At high heart rates, phospholamban is phosphorylated and deactivated, resulting in the absorption of most of the Ca2+ from the cytoplasm into the sarcoplasmic reticulum. Also this fall, calcium buffers moderate themselves in the concentration of Ca2+, which allows a relatively small decrease in the concentration of free Ca2+ in response to a significant change in total calcium. The decrease in the concentration of Ca2+ allows the troponin complex to dissociate from the actin filament and thus end the contraction. The heart relaxes so that the ventricles can fill with blood and start the heart cycle again. The force-speed relationship refers to the speed at which a muscle changes its length (usually regulated by external forces such as tension or other muscles) with the amount of force it generates. The force decreases hyperbolically relative to the isometric force as the shortening rate increases, and eventually reaches zero at maximum speed. The opposite is true when the muscle is stretched – the force increases beyond the isometric maximum until an absolute maximum is finally reached. This intrinsic property of active muscle tissue plays a role in the active cushioning of joints operated by simultaneously active counter-muscles. In such cases, the force-speed profile amplifies the force generated by the lengthening muscle at the expense of the shortening muscle. This favor of the muscle, which balances the joint, effectively increases the cushioning of the joint. In addition, the strength of the cushioning increases with muscle strength. The motor system can thus actively control joint damping via the simultaneous contraction (co-contraction) of opposing muscle groups.

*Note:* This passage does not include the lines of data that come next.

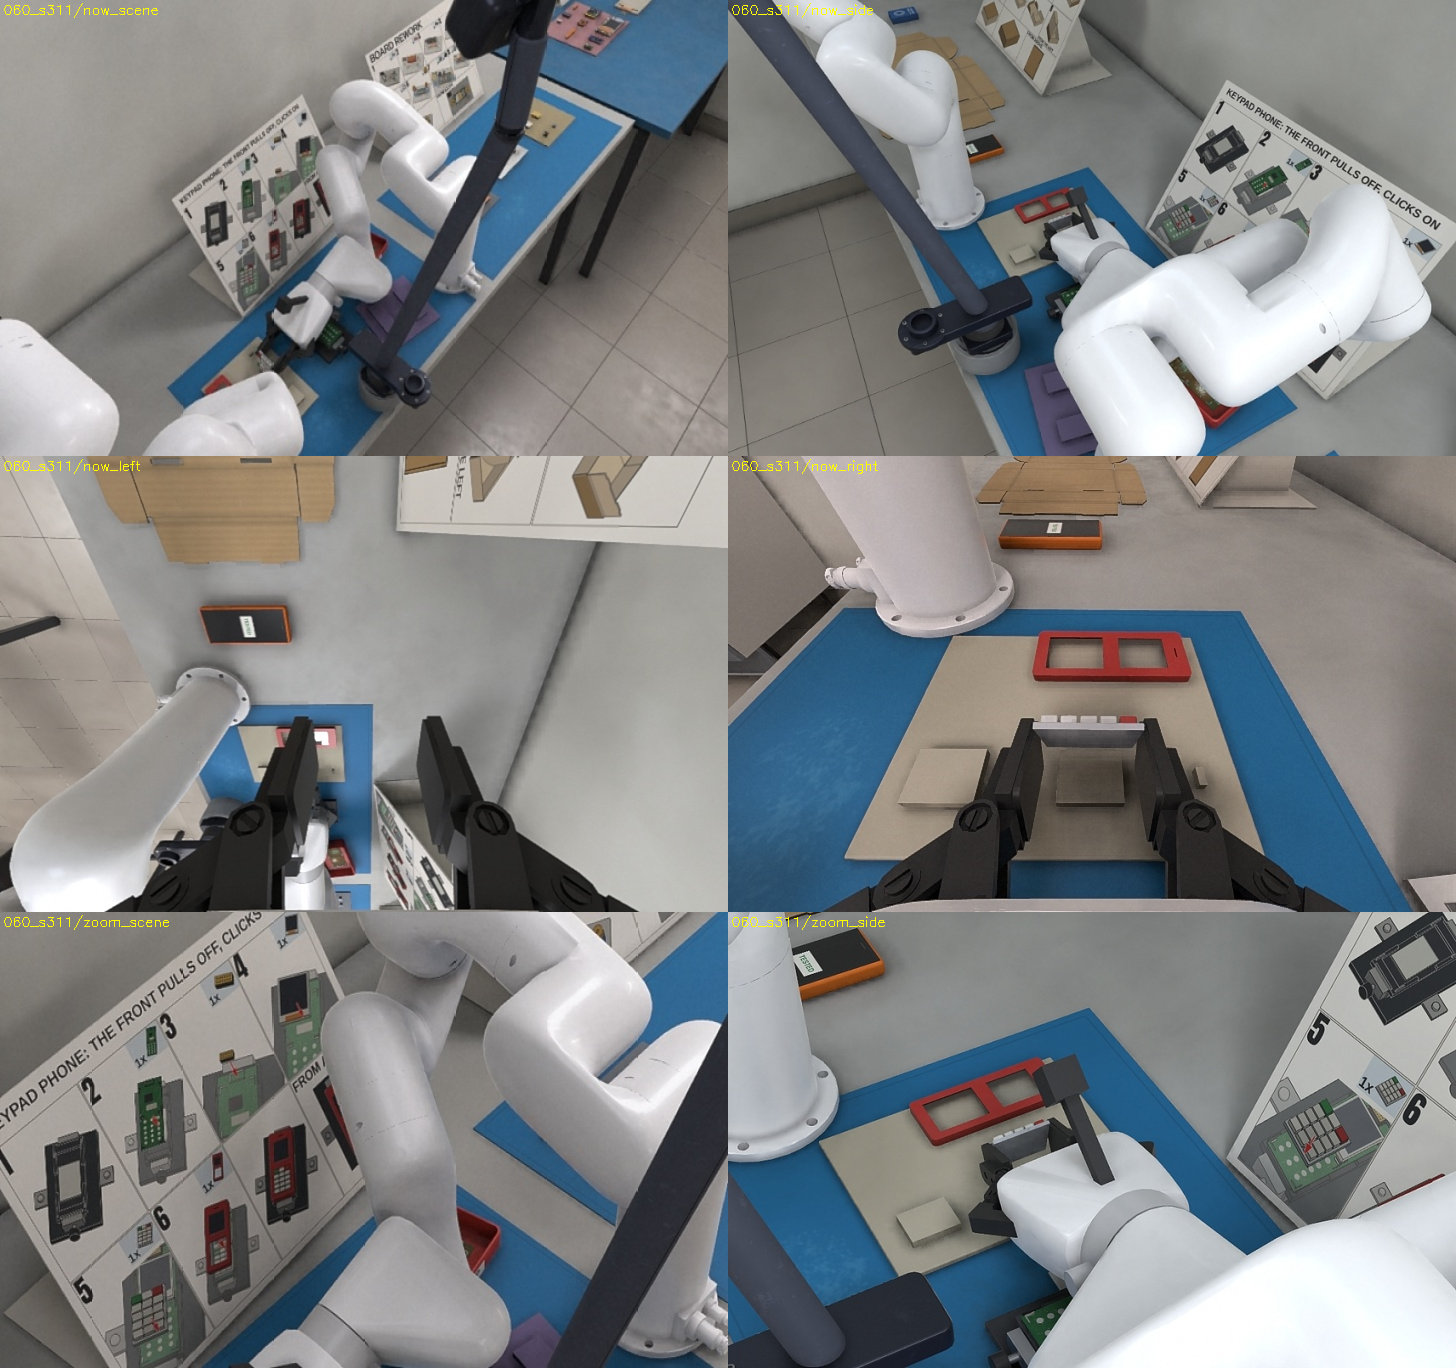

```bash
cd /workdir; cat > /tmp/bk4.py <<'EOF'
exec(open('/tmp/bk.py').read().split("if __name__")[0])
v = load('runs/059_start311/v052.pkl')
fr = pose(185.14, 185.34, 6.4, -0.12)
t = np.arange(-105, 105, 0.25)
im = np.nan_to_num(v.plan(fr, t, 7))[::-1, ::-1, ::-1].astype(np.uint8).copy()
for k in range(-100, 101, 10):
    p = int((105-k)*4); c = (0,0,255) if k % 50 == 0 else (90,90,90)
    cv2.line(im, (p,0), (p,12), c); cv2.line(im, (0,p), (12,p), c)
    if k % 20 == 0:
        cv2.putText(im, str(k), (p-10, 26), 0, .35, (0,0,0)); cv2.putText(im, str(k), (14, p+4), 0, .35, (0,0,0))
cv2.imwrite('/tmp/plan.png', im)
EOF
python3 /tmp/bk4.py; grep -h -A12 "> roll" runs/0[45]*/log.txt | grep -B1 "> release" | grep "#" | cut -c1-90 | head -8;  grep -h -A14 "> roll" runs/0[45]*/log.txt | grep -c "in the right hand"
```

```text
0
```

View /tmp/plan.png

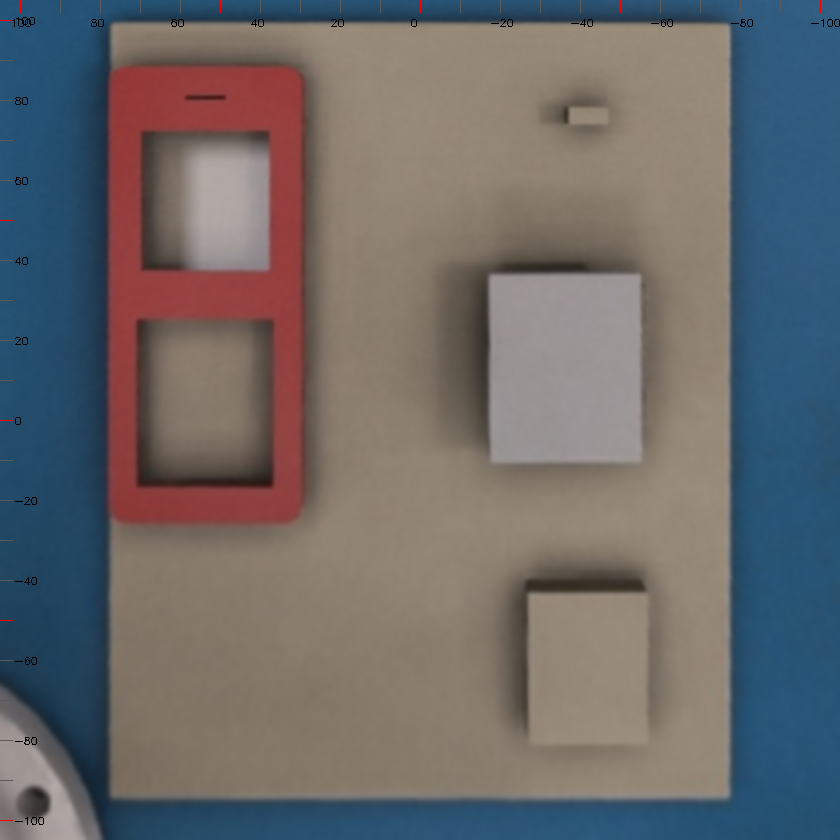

 The length-tension relationship refers to the strength of an isometric contraction at the length of the muscle where the contraction occurs. Muscles work with the greatest active tension when they approach an ideal length (often their length at rest). In addition, if stretching or shortening is carried out (whether due to the action of the muscle itself or an external force), the maximum active tension generated decreases.  This decrease is minimal for small deviations, but the voltage decreases rapidly as the length continues to deviate from the ideal. Due to the presence of elastic proteins in a muscle cell (such as titin) and the extracellular matrix, when the muscle is stretched beyond a certain length, there is a completely passive tension that counteracts the elongation. In combination, there is a strong resistance to the elongation of an active muscle well beyond the peak of active tension. During a concentric contraction, a muscle is stimulated to contract according to the sliding wire theory. This happens along the entire length of the muscle, creating strength at the origin and beginning, shortening the muscle and changing the angle of the joint. As for the elbow, a concentric contraction of the biceps would cause the arm to bend to the elbow when the hand passes from the leg to the shoulder (a bicepslock). A concentric contraction of the triceps would change the angle of the joint in the opposite direction, stretching the arm and moving the hand towards the leg. The strength of skeletal muscle contractions can be roughly divided into contractions, summations and tetanus.